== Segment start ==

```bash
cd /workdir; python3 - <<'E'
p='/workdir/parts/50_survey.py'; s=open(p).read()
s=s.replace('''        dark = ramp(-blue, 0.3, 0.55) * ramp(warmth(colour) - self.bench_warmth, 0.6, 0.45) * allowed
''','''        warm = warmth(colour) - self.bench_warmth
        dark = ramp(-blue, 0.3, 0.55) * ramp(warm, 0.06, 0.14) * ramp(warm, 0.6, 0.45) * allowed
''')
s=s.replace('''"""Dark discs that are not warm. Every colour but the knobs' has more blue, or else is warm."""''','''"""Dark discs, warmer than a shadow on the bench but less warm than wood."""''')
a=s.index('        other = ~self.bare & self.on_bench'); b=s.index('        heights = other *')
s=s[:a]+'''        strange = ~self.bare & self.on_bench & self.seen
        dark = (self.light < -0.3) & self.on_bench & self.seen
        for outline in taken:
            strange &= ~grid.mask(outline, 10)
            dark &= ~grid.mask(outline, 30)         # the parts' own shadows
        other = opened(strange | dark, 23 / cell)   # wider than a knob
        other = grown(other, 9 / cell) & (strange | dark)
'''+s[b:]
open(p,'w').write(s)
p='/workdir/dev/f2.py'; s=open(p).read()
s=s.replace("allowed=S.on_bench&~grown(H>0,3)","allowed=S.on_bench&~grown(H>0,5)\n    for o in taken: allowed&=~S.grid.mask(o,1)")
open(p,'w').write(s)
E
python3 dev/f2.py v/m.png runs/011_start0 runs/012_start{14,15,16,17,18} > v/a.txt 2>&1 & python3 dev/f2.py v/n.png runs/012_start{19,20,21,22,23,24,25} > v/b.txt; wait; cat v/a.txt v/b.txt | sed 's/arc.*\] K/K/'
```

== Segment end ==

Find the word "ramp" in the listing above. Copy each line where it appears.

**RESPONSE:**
s=s.replace('''        dark = ramp(-blue, 0.3, 0.55) * ramp(warmth(colour) - self.bench_warmth, 0.6, 0.45) * allowed
        dark = ramp(-blue, 0.3, 0.55) * ramp(warm, 0.06, 0.14) * ramp(warm, 0.6, 0.45) * allowed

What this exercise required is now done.